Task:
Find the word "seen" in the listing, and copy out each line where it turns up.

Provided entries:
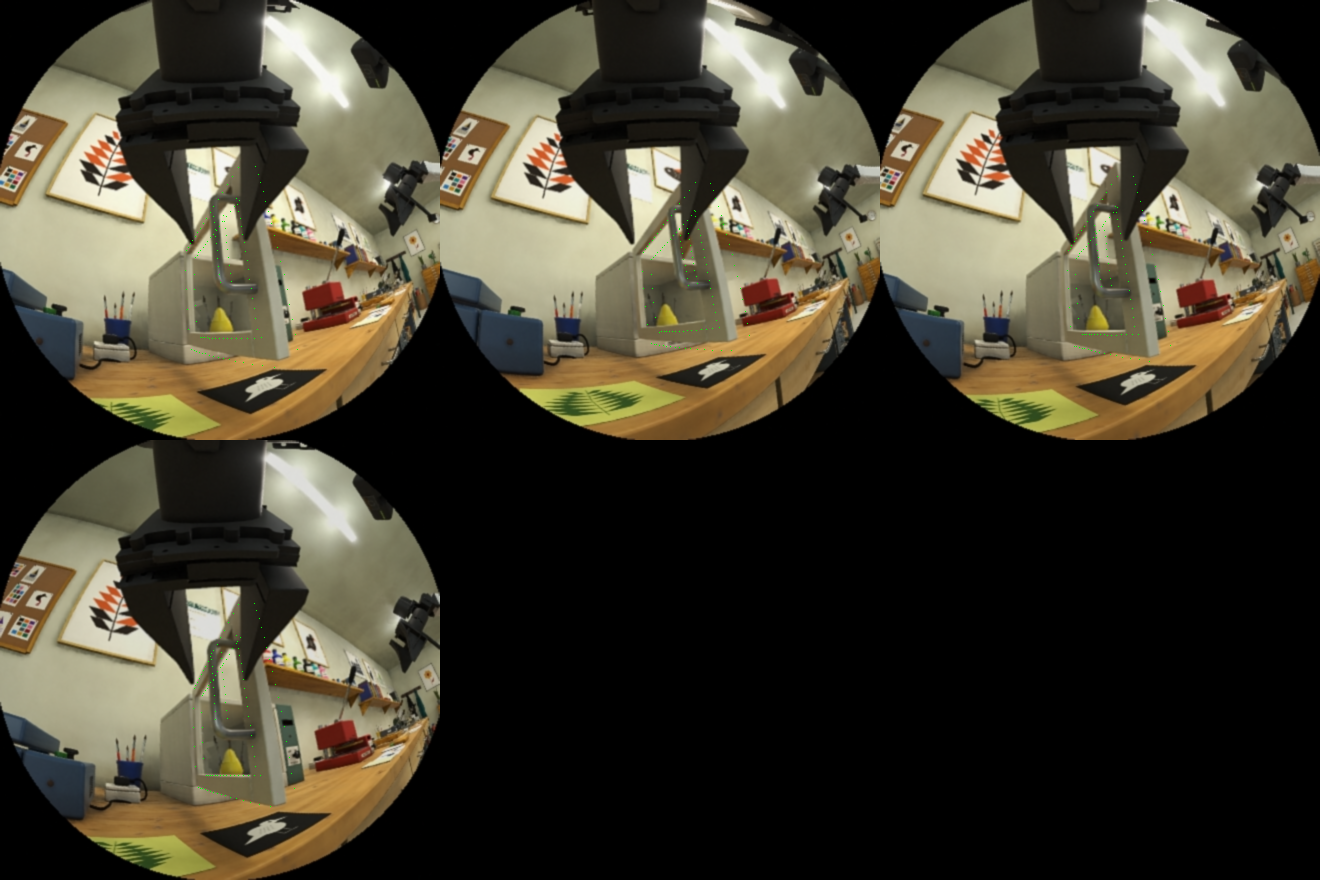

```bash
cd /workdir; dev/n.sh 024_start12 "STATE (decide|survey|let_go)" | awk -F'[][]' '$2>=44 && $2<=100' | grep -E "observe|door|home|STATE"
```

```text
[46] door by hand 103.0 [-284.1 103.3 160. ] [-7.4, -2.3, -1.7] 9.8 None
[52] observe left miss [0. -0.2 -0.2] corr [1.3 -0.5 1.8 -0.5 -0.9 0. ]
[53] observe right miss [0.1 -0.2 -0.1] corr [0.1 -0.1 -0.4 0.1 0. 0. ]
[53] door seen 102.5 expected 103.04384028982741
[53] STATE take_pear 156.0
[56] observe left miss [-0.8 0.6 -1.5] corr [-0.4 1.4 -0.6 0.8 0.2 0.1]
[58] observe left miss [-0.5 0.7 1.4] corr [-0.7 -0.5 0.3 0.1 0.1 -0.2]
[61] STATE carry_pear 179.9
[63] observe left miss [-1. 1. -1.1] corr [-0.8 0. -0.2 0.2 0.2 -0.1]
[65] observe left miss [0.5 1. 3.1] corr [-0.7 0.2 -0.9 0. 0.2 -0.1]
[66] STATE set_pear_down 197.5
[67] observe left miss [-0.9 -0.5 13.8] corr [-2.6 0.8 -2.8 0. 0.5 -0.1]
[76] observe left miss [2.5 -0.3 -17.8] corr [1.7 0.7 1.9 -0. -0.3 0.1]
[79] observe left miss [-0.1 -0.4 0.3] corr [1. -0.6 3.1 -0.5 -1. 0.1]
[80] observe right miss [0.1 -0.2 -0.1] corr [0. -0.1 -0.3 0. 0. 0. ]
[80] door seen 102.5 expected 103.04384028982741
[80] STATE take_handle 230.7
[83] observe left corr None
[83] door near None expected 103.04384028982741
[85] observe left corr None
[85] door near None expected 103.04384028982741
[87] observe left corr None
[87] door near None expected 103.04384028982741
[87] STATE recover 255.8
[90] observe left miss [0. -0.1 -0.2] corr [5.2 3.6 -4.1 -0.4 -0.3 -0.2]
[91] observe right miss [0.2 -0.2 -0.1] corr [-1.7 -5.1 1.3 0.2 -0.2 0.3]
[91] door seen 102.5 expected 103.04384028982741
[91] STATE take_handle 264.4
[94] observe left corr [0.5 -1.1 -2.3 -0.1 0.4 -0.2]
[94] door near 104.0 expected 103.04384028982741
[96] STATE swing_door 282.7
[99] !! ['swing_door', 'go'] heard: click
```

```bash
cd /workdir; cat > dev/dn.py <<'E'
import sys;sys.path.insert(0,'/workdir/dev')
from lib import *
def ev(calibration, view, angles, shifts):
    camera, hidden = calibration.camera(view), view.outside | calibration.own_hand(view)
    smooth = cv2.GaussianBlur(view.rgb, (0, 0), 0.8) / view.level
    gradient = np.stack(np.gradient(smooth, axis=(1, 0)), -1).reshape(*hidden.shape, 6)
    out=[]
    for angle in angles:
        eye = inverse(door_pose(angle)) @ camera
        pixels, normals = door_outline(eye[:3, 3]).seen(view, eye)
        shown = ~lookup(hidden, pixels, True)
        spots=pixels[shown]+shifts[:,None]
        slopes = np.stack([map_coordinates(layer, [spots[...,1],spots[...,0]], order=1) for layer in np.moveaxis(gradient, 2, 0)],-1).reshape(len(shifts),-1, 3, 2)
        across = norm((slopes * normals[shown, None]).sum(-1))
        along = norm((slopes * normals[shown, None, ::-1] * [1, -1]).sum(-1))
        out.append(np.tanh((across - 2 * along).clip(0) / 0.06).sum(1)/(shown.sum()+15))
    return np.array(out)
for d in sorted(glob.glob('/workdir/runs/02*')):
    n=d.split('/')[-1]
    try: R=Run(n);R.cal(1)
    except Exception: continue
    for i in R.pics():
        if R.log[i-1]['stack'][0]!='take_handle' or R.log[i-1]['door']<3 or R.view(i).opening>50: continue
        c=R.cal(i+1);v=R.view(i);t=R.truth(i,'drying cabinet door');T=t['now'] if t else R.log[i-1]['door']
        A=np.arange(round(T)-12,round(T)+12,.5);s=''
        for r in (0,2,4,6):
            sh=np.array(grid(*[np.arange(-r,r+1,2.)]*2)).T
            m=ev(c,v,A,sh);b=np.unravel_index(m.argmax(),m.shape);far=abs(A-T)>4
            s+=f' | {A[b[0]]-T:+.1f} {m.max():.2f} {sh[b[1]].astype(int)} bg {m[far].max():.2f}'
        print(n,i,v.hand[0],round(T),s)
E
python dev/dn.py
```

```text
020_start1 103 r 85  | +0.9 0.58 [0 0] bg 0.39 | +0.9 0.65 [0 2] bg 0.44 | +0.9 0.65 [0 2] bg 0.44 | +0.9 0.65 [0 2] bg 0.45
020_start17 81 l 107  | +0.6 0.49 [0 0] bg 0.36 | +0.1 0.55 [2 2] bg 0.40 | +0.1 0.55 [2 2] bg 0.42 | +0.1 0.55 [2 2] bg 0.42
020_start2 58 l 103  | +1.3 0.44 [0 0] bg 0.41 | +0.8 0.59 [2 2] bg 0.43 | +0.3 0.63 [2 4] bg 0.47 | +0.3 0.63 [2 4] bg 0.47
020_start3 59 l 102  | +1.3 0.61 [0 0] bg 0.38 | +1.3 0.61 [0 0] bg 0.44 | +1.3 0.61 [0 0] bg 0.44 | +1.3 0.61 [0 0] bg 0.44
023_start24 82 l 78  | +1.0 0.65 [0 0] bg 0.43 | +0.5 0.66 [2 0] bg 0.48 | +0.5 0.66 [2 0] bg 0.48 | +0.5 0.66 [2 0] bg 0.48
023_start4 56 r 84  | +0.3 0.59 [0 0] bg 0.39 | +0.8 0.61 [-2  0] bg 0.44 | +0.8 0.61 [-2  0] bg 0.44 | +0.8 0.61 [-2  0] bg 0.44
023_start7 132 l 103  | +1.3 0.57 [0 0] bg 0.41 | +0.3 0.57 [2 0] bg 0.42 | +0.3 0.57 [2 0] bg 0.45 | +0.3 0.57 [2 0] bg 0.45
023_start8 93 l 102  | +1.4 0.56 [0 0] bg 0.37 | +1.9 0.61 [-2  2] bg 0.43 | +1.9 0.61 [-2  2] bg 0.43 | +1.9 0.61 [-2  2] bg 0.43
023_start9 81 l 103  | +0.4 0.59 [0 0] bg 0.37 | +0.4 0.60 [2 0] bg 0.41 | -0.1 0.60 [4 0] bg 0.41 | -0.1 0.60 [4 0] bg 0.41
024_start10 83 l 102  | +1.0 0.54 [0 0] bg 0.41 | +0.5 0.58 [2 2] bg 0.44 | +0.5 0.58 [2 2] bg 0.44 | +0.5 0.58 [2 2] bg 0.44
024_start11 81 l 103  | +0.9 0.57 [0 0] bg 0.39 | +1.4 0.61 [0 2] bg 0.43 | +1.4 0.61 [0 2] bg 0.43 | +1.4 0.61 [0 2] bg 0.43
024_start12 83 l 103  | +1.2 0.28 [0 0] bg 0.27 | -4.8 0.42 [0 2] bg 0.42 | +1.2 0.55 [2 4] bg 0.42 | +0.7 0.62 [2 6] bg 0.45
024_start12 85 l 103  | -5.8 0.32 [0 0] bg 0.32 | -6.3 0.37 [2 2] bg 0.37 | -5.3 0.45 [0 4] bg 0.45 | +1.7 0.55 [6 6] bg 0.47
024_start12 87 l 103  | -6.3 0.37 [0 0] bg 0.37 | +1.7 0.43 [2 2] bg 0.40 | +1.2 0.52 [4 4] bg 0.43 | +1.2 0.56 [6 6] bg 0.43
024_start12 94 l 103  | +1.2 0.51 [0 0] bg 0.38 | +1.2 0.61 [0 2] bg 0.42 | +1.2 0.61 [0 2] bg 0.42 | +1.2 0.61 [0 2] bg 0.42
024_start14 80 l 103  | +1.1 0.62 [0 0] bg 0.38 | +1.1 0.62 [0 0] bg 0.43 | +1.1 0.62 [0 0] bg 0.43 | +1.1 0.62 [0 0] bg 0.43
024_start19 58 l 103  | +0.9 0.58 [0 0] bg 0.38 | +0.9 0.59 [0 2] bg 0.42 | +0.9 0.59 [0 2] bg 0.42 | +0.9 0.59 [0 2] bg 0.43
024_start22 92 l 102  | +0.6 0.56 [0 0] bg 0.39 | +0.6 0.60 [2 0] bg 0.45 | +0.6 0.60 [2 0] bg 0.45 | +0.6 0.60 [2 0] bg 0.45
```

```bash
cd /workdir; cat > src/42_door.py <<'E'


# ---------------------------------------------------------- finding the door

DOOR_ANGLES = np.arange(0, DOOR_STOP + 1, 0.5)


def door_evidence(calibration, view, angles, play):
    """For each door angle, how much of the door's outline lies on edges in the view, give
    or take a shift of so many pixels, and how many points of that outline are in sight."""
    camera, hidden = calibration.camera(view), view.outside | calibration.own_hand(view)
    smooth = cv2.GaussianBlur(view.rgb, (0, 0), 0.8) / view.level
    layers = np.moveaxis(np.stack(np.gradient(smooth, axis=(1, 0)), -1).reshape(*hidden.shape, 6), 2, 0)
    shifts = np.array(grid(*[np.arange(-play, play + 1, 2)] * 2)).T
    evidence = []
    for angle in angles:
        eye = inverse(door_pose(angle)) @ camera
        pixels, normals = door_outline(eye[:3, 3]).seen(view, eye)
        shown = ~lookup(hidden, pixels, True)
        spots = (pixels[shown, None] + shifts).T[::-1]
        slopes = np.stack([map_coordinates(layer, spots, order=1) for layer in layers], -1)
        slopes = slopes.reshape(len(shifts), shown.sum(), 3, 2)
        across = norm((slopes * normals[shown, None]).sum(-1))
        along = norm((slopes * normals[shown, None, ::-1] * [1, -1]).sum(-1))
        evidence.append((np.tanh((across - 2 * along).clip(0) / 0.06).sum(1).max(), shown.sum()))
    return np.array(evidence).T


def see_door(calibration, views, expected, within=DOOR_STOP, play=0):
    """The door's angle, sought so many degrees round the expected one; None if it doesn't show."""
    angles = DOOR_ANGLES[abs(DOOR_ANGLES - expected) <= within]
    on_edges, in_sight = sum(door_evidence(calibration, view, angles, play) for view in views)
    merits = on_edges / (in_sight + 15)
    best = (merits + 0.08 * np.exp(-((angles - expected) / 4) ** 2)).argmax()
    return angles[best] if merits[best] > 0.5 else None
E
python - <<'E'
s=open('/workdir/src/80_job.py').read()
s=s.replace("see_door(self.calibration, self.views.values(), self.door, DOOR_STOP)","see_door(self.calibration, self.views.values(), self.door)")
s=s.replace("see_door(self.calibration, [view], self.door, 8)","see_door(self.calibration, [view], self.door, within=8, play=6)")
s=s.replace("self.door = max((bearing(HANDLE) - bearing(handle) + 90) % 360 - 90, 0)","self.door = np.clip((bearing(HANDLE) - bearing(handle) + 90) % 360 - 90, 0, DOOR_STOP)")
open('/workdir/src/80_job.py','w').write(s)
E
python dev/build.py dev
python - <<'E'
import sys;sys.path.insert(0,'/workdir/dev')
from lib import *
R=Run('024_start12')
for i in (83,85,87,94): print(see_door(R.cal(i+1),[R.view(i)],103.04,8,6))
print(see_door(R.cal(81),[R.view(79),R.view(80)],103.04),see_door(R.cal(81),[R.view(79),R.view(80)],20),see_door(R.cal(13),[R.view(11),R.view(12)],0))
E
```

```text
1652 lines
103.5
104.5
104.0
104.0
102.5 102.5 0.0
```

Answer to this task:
[53] door seen 102.5 expected 103.04384028982741
[80] door seen 102.5 expected 103.04384028982741
[91] door seen 102.5 expected 103.04384028982741
        pixels, normals = door_outline(eye[:3, 3]).seen(view, eye)
        pixels, normals = door_outline(eye[:3, 3]).seen(view, eye)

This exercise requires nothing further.